Village in Leicestershire, England

Bilstone is a small village and former civil parish, now in the parish of Shackerstone, in the Hinckley and Bosworth district of Leicestershire, England. It is approximately 12 mi west from the county town and city of Leicester, and 2 mi east from Twycross and the A444 road. In 1931 the parish had a population of 68.

The village's name means 'farm/settlement of Bildr' or 'farm/settlement on a corner or angle'.

A half mile to the south, on Gibbet Lane, is a gibbet post, dating from 1800. The post was used to hang the remains of John Massey, who murdered his wife in 1801. The post was half an hour away from the murder site. At the west of the village is a Grade II listed early 19th-century farmhouse. At the north of the village on Mill Lane is a disused 18th-century watermill, with adjoined 19th-century buildings. The mill was operational in the 1950s; today its machinery doesn't exist.
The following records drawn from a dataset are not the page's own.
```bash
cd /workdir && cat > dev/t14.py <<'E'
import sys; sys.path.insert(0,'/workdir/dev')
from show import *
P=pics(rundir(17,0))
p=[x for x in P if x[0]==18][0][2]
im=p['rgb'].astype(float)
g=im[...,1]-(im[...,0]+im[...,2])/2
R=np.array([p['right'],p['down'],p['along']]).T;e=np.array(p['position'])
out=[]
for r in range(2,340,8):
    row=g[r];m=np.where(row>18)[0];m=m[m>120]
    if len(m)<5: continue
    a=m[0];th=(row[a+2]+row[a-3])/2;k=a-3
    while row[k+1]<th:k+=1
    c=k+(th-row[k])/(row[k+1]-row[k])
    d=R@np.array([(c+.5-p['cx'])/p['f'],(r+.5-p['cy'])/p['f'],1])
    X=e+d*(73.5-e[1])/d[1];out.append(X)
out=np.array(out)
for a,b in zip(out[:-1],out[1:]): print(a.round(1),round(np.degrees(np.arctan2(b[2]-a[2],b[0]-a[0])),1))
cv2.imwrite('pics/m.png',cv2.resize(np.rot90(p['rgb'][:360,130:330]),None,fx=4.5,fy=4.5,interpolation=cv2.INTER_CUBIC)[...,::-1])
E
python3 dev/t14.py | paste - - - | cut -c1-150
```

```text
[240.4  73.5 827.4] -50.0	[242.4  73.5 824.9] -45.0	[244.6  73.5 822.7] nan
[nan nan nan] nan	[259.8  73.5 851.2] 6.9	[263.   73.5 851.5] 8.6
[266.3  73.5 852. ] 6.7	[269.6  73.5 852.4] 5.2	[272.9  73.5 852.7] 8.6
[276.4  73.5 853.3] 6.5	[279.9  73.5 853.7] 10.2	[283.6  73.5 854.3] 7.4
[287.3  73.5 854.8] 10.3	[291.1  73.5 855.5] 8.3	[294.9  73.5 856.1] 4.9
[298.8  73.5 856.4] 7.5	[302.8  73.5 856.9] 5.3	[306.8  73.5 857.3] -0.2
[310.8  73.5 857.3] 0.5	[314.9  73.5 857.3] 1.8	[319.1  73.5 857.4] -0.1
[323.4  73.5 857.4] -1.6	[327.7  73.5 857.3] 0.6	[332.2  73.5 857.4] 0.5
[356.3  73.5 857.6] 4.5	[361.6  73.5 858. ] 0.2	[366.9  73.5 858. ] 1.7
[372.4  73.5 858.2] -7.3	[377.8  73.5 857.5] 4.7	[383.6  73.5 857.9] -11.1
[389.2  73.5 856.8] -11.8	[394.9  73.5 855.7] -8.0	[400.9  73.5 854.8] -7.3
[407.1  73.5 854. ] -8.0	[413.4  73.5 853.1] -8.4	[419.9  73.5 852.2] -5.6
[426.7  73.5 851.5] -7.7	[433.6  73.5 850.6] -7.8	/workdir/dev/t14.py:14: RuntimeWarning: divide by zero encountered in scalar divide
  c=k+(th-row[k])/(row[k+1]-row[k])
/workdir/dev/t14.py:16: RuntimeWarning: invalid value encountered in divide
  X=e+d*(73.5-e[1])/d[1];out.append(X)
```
Bilstone is listed in the Domesday Book as in the Guthlaxton Hundred of Leicestershire, with two ploughlands, three households and three freemen. In 1066 Countess Godiva was Lord, she remaining as such in 1086, also becoming Tenant-in-chief to William I.

In 1870-1872 Bilston was a township in the parish of Norton Juxta Twycross with a population of 116 and 25 houses.

In 1866 Bilstone became a parish in its own right, on 1 April 1935 the parish was abolished and merged with Shackerstone.

John Grundy Sr., land surveyor and civil engineer, was born in Bilstone c. 1696.